I recall reading somewhere that it's about 100kts. Beyond that, the energy
required for propulsion (big blunt nose) is greater than for lift and
thrust for fixed wings to carry a similar payload. Of course, the actual
number varies with the size of the ship.
Cheers
David
John Parkinson
I recall a documentary on the Hindenberg which put the max speed at 130kts
Regards,
John
"Chris Morton" <cmo...@newsguy.com> wrote in message
news:95kbn...@drn.newsguy.com...
Jörg Bihlmayr
Hindenburg.
Jörg
Chris Morton schrieb:
Randy Appleton
>Hi Chris,
>
>I recall a documentary on the Hindenberg which put the max speed at 130kts
>
knots, and max speed not *much* higher.
-Randy
--
========================================================================
|| Randy Appleton, Professor of Computer Science at Northern Michigan ||
|| University. And a big fan of Linux! ||
================= mailto:ra...@euclid.nmu.edu ==========================
John Parkinson
If this is the case, the documentary must have been talking in km/h. A
website I just looked at confirms this, putting the max speed at 84.4mph or
135 km/h. I stand corrected.
http://people.goplay.com/llb/hinden.html
Regards,
John
"Randy Appleton" <ra...@euclid.nmu.edu> wrote in message
news:slrn97uubu...@euclid.nmu.edu...
Bill Shatzer
On Tue, 6 Feb 2001, Randy Appleton wrote:
> On Mon, 05 Feb 2001 08:36:11 GMT, John Parkinson <jay...@bigpond.com> wrote:
> >Hi Chris,
> >I recall a documentary on the Hindenberg which put the max speed at 130kts
> In _Graf Zeplin and Hindenburg_ the cruise speed of both was around 70-80
> knots, and max speed not *much* higher.
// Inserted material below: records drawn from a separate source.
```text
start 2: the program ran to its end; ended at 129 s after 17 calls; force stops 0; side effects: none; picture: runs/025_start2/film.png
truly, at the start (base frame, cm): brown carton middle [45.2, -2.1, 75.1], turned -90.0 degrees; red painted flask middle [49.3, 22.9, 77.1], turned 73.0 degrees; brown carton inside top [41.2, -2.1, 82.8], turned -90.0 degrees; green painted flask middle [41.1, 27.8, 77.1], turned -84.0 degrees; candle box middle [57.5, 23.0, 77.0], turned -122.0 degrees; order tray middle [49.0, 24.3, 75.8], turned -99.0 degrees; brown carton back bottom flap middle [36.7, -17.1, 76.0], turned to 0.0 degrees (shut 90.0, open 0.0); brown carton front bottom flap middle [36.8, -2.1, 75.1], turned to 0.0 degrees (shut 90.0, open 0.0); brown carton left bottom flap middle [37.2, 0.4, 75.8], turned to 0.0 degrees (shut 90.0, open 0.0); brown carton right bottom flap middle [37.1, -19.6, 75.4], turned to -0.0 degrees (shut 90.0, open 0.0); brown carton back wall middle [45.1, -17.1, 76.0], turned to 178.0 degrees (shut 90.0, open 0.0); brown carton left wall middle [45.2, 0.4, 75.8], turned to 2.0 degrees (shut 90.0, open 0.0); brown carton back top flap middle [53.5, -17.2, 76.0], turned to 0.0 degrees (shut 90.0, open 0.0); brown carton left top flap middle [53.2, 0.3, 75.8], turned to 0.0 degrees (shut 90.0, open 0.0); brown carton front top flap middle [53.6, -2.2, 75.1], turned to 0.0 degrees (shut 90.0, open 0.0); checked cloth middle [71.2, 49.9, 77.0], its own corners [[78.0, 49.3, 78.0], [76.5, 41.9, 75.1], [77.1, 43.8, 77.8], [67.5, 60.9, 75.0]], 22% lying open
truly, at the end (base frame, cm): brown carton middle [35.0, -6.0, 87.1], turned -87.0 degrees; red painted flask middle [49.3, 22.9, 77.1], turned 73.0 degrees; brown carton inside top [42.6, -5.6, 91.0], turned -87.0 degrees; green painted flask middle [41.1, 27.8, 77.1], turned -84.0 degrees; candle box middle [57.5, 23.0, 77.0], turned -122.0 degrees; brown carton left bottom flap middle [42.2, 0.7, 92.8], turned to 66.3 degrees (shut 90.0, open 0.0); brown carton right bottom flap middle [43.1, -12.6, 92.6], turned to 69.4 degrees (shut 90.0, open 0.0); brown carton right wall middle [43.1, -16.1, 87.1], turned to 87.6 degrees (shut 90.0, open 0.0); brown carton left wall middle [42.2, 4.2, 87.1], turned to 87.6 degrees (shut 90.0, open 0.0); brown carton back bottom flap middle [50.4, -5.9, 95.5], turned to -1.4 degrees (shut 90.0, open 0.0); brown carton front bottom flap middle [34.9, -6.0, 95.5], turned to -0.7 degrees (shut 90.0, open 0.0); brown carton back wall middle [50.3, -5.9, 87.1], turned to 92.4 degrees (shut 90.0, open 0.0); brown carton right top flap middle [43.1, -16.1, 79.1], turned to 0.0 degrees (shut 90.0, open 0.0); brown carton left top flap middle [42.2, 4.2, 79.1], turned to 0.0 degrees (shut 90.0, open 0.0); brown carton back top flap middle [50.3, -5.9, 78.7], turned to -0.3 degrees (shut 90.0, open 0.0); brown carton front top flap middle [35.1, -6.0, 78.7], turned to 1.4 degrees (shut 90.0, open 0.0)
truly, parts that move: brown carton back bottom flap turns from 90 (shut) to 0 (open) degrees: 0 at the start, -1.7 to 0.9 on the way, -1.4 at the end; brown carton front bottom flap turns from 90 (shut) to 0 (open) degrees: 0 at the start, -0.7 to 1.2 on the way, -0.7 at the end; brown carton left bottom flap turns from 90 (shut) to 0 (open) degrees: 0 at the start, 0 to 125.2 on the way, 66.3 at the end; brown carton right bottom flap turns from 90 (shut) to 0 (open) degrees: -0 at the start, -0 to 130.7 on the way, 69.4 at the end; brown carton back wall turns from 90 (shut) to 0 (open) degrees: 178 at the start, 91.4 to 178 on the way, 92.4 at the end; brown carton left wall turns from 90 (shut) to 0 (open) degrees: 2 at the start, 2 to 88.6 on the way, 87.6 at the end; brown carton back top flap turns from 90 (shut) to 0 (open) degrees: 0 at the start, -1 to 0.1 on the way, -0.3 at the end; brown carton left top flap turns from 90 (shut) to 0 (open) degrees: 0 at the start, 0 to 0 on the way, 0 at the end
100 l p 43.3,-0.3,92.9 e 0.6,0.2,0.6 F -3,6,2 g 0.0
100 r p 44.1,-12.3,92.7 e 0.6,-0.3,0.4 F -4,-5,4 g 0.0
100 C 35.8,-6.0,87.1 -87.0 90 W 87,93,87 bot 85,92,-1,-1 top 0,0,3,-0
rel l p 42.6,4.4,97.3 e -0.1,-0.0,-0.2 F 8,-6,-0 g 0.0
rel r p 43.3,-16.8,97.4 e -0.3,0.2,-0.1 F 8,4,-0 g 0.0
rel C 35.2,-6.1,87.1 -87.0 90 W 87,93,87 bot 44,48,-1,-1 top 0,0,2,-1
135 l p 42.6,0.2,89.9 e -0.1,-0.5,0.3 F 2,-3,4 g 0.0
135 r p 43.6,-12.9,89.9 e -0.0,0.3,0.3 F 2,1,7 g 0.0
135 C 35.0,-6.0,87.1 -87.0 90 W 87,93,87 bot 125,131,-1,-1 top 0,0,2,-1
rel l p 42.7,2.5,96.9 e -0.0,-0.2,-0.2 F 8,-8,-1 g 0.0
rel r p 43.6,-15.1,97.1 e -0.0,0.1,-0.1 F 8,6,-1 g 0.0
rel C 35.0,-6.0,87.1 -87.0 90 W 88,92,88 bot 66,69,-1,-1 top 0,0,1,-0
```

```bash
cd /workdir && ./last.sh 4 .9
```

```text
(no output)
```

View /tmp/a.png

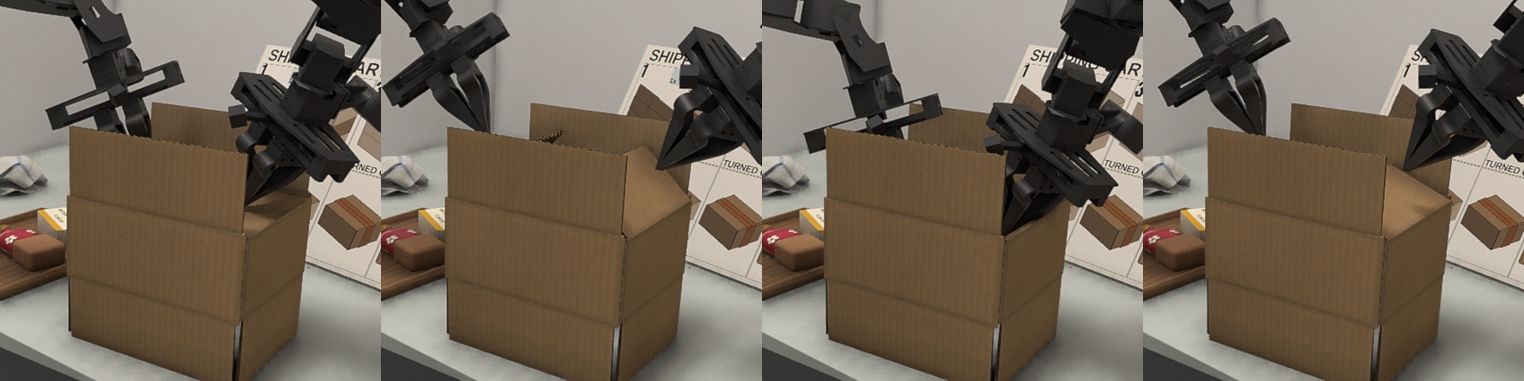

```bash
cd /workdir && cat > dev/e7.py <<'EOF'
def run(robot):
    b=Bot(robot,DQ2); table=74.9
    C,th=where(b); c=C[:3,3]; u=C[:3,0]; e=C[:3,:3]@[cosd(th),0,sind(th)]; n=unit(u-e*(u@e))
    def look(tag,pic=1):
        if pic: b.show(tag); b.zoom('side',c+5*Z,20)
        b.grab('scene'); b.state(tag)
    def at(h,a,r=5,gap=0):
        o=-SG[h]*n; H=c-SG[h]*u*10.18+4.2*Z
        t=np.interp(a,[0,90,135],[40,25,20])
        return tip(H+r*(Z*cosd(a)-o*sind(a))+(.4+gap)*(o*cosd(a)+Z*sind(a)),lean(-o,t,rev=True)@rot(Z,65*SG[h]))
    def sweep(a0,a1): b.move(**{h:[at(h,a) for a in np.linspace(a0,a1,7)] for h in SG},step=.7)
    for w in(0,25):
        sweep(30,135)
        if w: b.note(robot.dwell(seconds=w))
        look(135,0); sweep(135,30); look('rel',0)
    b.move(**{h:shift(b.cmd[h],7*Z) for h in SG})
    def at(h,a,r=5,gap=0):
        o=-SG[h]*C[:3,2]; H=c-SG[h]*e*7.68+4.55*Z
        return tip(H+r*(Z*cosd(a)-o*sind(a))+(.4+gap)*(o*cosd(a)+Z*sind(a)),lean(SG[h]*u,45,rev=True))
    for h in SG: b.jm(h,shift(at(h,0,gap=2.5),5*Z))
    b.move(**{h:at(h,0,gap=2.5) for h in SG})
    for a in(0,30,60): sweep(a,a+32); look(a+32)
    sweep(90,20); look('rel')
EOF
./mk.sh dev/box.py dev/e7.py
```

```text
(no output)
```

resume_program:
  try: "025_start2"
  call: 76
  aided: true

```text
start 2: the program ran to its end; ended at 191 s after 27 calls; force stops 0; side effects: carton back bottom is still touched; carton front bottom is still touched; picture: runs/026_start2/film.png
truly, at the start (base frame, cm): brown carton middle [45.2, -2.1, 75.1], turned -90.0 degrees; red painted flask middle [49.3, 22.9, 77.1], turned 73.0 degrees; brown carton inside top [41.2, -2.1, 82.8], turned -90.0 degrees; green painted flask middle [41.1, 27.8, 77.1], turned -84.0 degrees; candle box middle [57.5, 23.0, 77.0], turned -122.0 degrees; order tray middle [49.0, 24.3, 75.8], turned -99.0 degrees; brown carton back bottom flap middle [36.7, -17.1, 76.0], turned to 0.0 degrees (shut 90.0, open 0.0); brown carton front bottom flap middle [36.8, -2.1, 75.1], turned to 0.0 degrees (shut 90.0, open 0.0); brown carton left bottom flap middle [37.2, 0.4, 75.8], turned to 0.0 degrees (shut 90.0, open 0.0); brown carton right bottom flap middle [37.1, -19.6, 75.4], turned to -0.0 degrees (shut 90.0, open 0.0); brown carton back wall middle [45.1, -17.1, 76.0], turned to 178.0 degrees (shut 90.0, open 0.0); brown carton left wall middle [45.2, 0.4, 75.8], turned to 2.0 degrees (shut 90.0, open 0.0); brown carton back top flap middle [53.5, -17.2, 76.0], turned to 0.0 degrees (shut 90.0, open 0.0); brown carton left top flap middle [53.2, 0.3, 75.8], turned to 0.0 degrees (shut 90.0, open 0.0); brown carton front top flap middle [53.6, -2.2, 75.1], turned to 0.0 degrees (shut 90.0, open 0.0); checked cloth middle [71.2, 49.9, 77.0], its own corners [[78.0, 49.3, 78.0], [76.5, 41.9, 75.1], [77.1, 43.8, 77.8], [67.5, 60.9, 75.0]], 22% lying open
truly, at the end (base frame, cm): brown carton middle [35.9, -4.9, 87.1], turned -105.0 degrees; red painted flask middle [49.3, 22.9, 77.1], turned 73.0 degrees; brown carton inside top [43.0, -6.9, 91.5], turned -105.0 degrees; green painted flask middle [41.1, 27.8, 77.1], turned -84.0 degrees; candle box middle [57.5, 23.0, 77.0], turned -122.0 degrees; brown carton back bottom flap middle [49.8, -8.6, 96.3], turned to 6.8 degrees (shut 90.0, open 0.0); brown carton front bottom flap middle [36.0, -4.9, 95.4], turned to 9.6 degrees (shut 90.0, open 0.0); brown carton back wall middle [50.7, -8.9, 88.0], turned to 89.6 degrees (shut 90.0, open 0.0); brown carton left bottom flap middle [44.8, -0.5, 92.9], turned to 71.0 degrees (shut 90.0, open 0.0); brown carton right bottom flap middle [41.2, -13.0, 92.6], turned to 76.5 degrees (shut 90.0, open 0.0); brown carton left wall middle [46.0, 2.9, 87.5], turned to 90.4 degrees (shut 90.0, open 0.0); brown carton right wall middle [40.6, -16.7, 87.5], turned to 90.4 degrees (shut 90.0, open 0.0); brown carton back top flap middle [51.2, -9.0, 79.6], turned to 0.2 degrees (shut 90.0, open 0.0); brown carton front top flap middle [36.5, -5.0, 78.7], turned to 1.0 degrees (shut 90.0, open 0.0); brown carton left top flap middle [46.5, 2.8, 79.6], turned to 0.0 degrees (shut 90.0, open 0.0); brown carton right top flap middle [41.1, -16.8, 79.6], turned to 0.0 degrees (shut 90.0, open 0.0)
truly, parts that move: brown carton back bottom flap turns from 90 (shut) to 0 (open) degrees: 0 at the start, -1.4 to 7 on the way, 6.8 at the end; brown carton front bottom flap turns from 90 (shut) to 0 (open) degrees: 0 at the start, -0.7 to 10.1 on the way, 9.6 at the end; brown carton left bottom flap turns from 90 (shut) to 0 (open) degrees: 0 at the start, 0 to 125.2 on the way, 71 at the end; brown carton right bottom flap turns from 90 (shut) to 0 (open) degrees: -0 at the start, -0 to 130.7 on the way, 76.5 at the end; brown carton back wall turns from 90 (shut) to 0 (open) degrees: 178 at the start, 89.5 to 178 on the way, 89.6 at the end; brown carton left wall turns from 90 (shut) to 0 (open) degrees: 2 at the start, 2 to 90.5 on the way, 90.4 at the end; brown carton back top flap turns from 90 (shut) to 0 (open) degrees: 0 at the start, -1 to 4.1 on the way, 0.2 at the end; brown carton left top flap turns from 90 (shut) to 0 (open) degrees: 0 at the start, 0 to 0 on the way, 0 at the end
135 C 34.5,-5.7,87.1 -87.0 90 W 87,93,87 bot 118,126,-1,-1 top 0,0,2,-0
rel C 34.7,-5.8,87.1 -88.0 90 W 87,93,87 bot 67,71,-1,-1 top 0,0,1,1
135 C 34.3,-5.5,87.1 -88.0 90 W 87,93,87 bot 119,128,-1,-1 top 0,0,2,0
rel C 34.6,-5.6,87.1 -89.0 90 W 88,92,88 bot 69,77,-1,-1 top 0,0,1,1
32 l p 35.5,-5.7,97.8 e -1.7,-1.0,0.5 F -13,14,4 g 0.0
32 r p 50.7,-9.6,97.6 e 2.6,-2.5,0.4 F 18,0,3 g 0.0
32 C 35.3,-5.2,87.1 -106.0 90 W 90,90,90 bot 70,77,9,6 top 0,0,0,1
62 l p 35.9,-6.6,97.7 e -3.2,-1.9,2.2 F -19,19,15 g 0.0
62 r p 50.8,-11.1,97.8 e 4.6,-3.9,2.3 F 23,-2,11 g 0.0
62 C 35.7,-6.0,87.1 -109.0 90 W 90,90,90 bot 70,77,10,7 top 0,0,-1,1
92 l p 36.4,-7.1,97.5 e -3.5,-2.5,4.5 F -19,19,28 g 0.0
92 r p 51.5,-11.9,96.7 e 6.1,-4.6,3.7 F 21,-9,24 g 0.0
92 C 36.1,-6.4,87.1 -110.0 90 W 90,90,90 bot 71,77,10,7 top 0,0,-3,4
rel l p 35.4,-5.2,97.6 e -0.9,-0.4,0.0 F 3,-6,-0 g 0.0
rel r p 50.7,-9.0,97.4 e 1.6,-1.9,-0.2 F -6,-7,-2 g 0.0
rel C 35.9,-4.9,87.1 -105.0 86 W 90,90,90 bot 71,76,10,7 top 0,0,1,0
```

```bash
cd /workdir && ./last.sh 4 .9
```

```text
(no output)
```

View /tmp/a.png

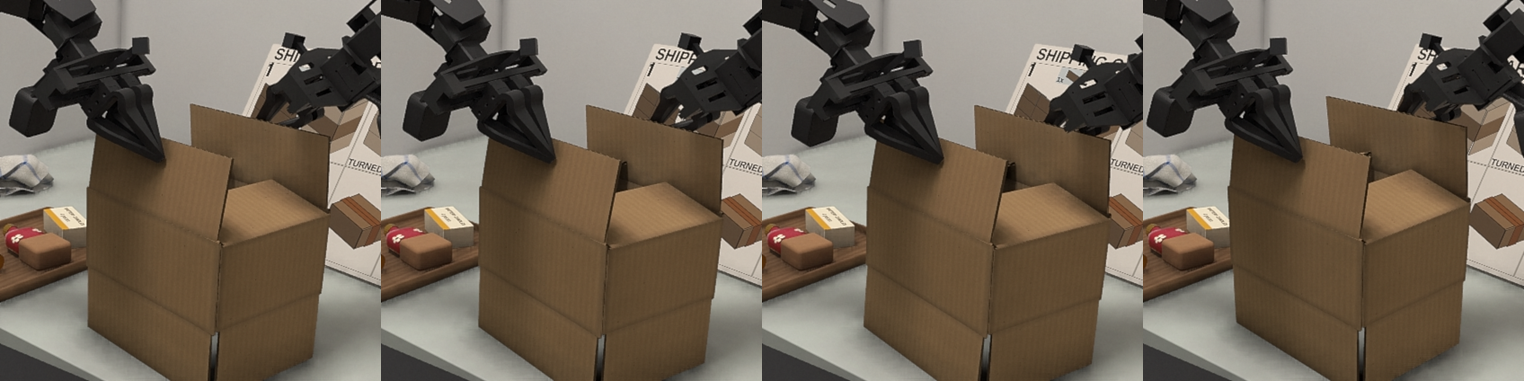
Maximum speed for USS Akron and Macon is given as 75.6 knots - which if my
mental conversion calculator is working correctly, translates to a smidge
under 87 mph.
Cheers and all,
joe_...@my-deja.com
> The conventional cigar shaped hull acts as a crude airfoil
> and as such creates both lift and drag.
Every once in a while somebody comes up with an idea for making a
"hybrid" airship that is shaped more frankly like an airfoil (and less
like a frank? :), usually with the goal of a more economical hauler for
heavy or bulky cargo. Memories of the company described in John
McPhee's old book _the Deltoid Pumpkin Seed_ come to mind. This sort of
thing seems to be undergoing a resurgence, as are ideas for large
airships in the traditional cigar shape, e.g.,
http://www.airship.com/prod/skycat_frames.htm
vis-a-vis
http://www.hamilton.co.za/Home2.htm
or
http://www.aerospace-technology.com/projects/cargolifter/index.html
Most of them seem to dream of a niche that's a lot faster than oceangoing
ships and cheaper to operate or greater in certain aspects of capacity
than cargo airplanes. I'm not well qualified to judge the prospects of
either the individual technologies or the marketing aspects; just thought
you might find it interesting.
Note also some potential military applications besides airlift.
Cheers,
--Joe
Bill Shatzer
On Tue, 6 Feb 2001, David wrote:
-snips-
> As you know, an airship uses both aerostatic and aerodynamic
> lift in order to fly. The conventional cigar shaped hull acts
> as a crude airfoil and as such creates both lift and drag.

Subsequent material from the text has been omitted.